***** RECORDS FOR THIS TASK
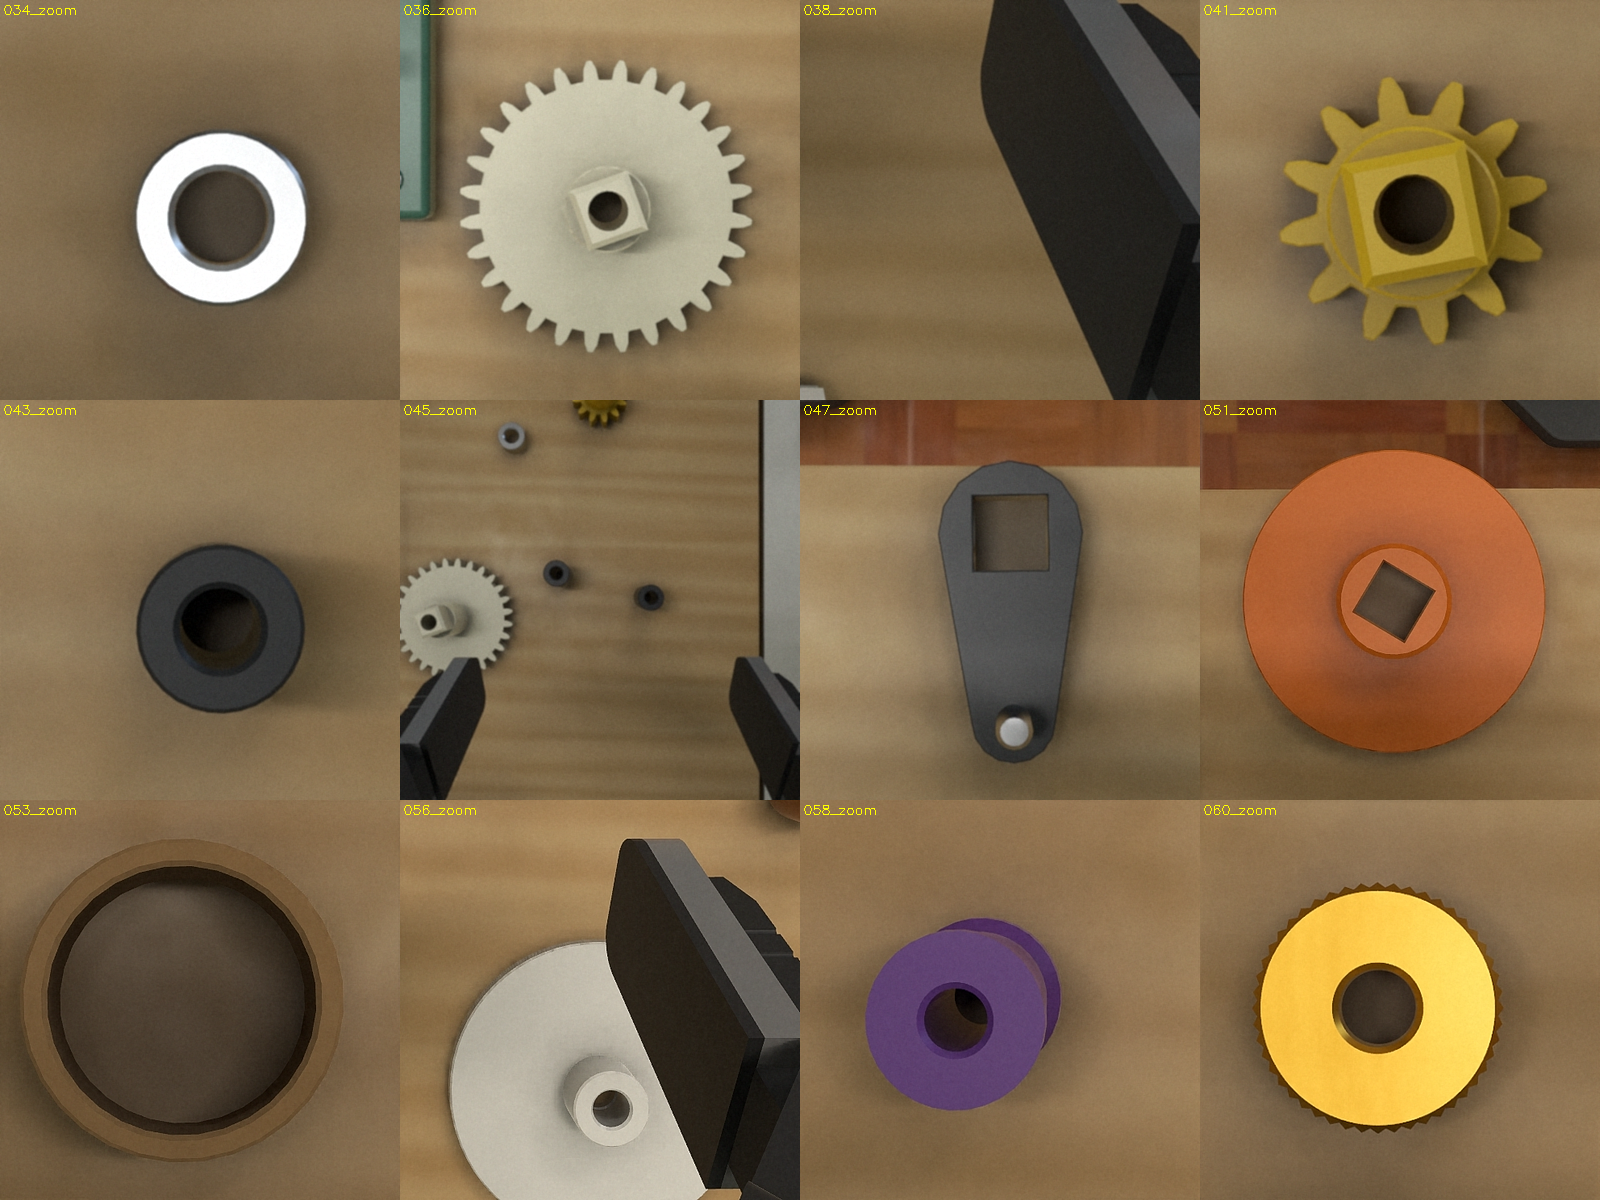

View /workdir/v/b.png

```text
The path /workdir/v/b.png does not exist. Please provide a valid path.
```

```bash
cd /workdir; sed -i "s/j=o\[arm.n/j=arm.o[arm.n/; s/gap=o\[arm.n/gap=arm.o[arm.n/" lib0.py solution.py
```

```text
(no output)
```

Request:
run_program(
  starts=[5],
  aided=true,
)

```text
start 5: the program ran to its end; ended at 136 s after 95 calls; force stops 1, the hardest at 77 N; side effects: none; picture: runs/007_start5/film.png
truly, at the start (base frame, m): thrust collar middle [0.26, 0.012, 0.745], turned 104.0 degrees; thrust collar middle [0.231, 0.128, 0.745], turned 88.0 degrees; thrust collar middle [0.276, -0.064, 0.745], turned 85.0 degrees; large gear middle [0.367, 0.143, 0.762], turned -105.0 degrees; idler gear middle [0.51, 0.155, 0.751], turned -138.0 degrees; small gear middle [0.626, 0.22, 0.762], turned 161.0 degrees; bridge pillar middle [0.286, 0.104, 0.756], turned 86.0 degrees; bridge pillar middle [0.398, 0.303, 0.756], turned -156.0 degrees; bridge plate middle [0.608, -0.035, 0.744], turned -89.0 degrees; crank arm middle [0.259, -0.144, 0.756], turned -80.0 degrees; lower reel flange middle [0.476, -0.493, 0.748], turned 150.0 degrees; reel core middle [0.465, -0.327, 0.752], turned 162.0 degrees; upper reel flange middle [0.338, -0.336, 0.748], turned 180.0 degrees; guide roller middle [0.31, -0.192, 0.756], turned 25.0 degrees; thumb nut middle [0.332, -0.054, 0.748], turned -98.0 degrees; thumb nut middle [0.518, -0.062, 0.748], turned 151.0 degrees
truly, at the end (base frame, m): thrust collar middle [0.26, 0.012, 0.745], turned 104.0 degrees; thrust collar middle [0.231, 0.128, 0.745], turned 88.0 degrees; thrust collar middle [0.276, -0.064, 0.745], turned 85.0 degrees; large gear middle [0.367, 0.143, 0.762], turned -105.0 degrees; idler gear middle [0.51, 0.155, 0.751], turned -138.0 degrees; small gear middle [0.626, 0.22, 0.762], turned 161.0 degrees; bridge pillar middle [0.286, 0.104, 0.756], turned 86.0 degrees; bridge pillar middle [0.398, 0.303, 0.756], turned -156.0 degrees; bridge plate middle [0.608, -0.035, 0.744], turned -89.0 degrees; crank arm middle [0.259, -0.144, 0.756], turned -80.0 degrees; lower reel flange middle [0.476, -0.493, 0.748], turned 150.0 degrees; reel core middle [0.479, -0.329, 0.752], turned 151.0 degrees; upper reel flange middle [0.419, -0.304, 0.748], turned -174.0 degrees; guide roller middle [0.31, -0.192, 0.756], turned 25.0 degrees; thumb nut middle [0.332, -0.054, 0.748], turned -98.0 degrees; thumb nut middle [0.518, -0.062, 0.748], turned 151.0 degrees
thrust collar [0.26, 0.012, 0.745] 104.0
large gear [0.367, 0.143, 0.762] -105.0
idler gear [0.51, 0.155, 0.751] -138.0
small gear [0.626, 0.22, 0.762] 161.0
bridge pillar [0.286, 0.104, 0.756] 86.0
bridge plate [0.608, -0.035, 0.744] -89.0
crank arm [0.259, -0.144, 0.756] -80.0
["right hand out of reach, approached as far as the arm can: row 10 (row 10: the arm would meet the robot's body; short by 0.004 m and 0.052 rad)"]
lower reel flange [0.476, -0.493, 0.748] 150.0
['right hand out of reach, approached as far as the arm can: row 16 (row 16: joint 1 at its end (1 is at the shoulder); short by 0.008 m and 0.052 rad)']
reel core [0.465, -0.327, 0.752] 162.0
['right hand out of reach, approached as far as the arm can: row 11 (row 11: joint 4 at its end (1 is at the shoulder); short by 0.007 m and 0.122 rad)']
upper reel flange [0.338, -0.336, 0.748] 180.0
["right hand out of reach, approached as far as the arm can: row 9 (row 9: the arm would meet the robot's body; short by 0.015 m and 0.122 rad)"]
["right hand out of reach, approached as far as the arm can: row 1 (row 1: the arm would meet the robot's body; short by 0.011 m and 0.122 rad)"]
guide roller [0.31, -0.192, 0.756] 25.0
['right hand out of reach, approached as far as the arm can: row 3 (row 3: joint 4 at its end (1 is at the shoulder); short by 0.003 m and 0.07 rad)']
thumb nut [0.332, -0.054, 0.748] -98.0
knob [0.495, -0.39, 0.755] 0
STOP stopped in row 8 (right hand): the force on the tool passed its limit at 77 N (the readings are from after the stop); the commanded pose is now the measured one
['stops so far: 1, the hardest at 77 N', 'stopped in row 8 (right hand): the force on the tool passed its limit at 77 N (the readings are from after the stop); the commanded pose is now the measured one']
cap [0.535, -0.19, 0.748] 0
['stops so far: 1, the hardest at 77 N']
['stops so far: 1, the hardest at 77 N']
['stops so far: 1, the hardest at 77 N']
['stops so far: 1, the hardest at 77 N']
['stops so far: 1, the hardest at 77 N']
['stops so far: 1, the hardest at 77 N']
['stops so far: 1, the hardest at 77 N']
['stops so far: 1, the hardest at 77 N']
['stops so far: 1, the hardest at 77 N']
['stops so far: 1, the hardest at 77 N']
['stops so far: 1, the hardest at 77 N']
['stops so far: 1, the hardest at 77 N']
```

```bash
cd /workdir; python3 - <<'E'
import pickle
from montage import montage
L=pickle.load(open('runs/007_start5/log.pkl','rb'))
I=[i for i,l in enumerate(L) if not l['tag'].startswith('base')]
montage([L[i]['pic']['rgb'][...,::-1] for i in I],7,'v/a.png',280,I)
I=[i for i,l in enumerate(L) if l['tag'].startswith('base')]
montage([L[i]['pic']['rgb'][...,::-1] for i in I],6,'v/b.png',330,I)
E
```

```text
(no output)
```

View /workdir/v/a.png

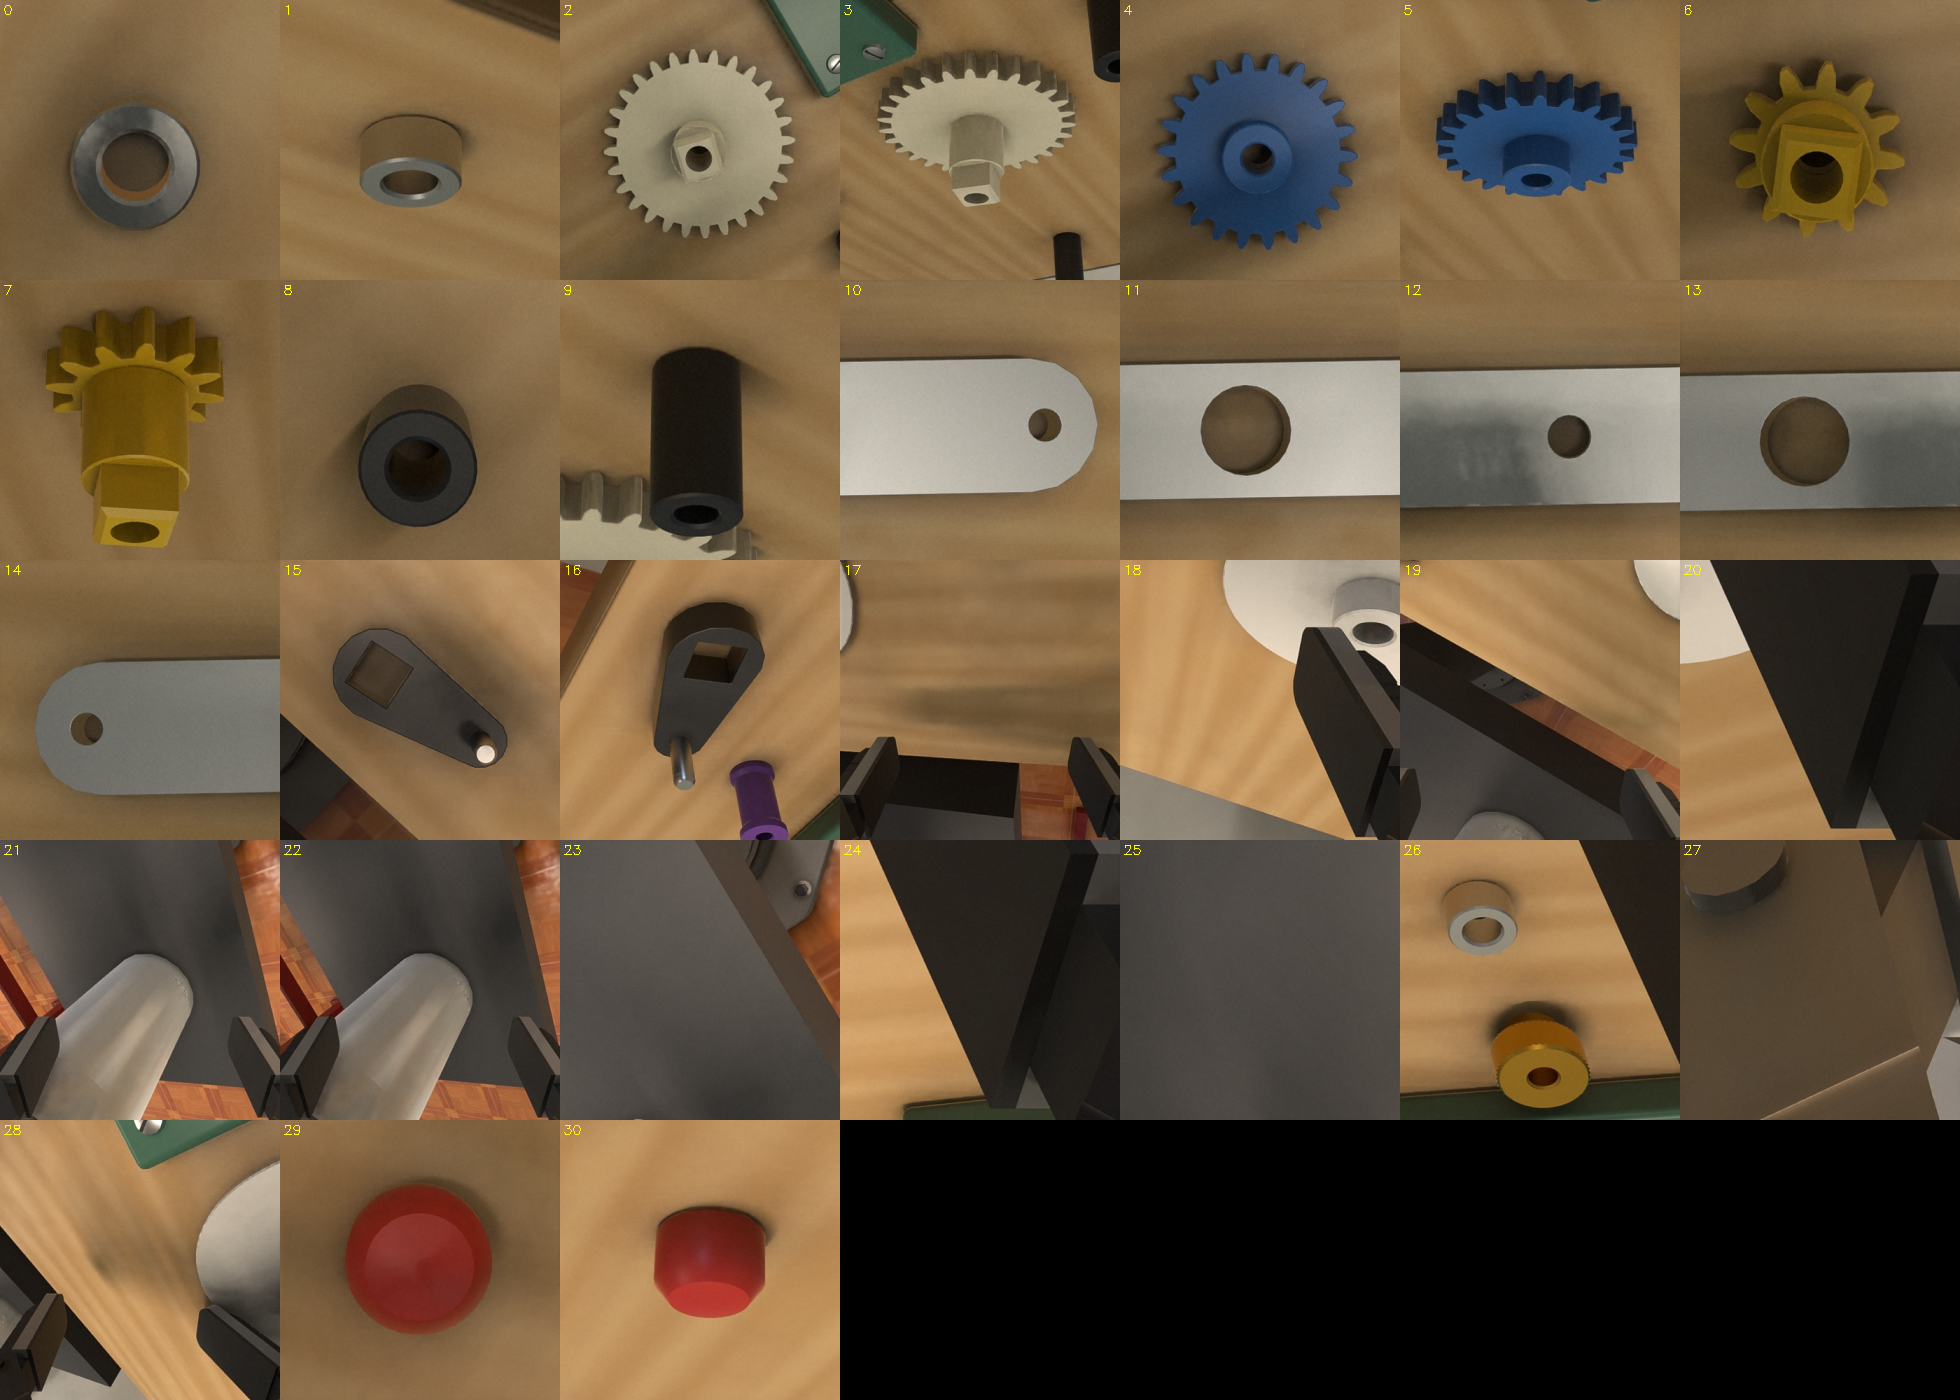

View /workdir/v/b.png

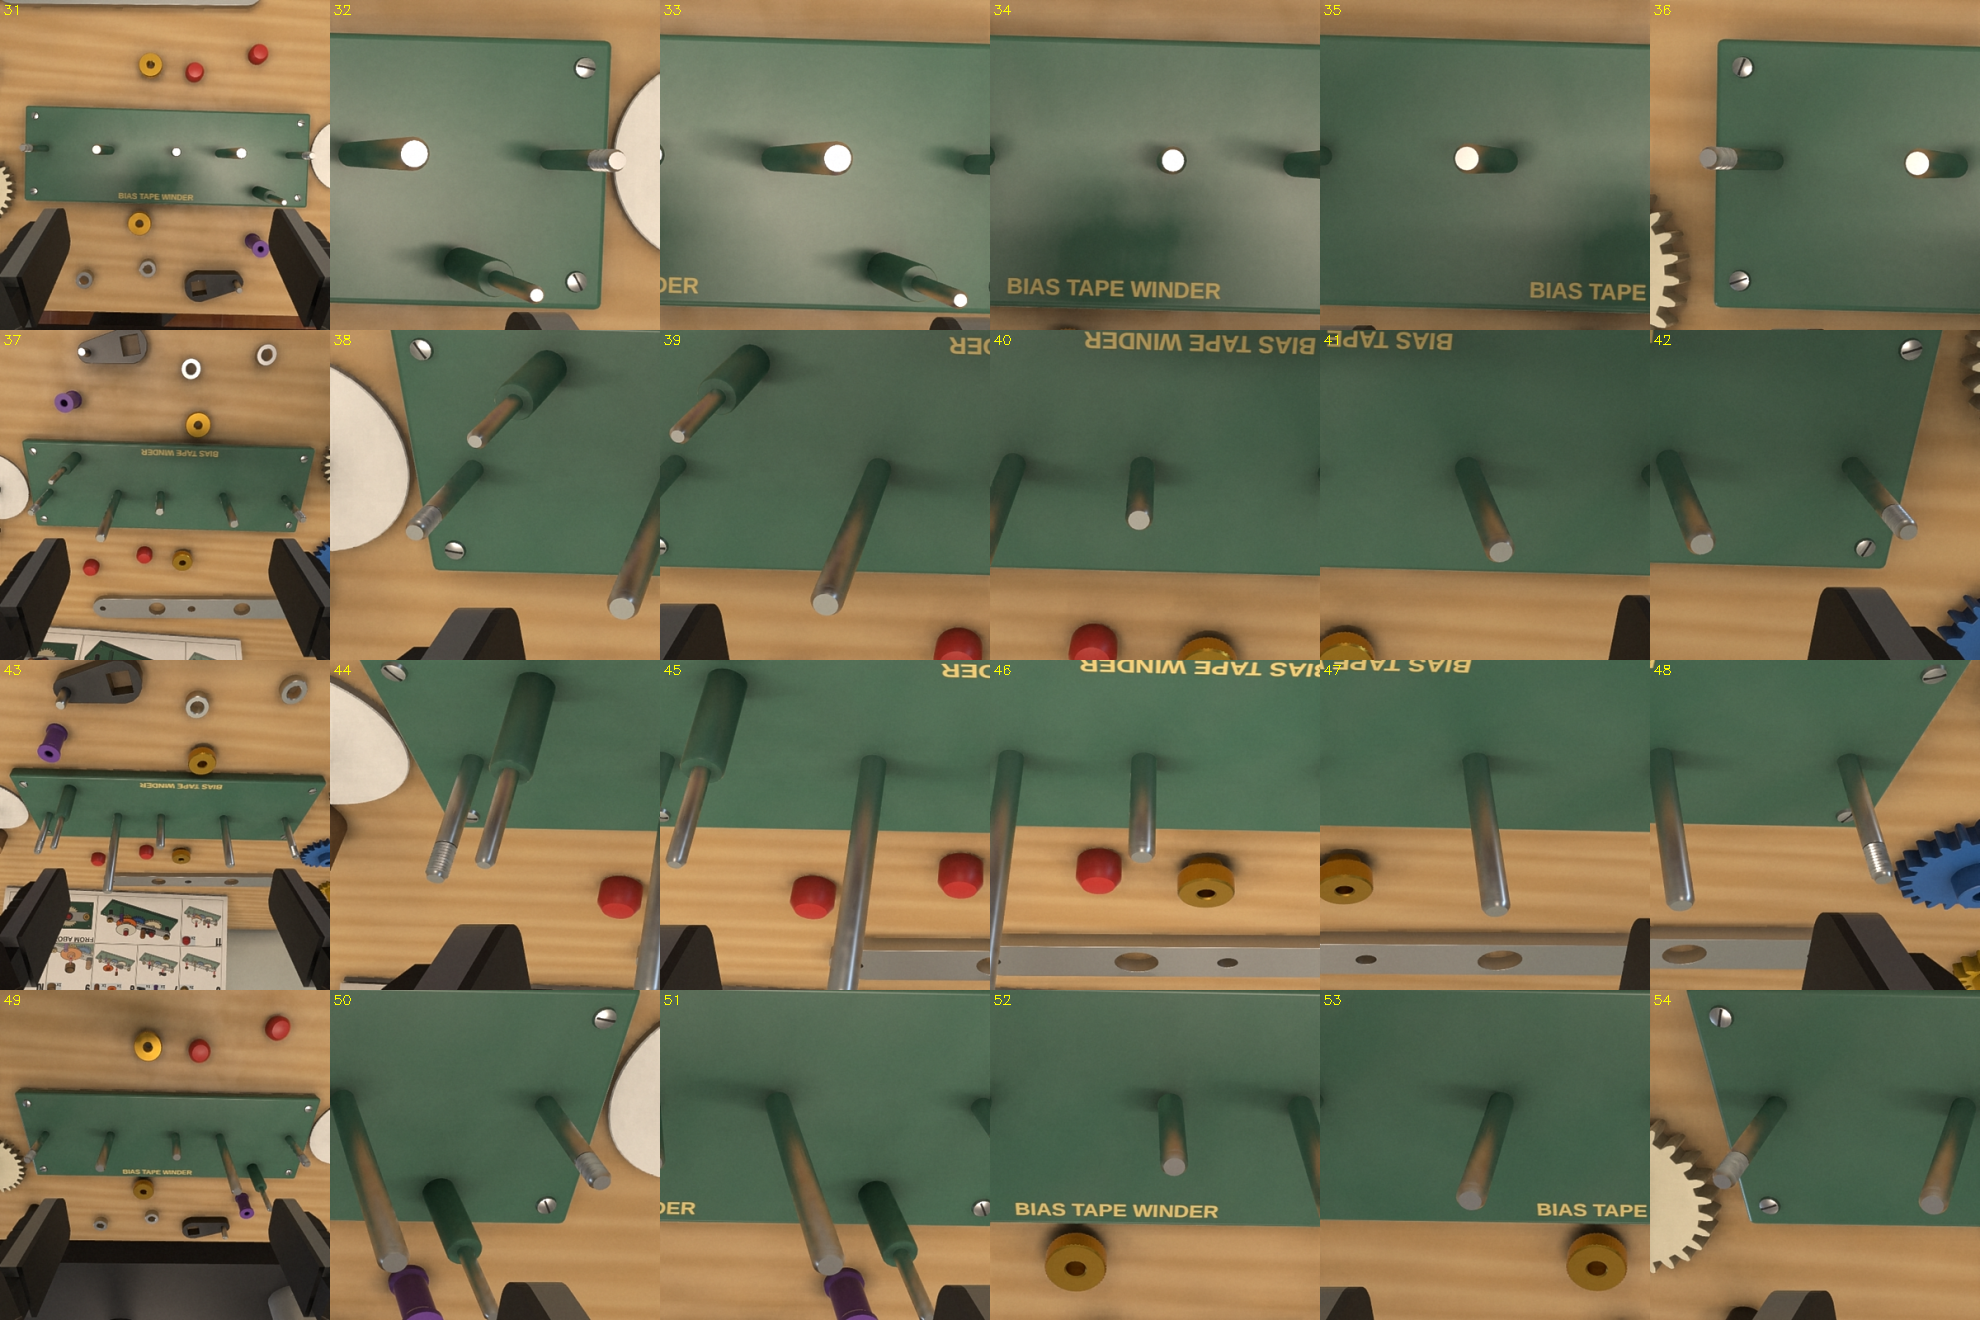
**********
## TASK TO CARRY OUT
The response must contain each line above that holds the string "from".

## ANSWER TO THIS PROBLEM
STOP stopped in row 8 (right hand): the force on the tool passed its limit at 77 N (the readings are from after the stop); the commanded pose is now the measured one
['stops so far: 1, the hardest at 77 N', 'stopped in row 8 (right hand): the force on the tool passed its limit at 77 N (the readings are from after the stop); the commanded pose is now the measured one']
from montage import montage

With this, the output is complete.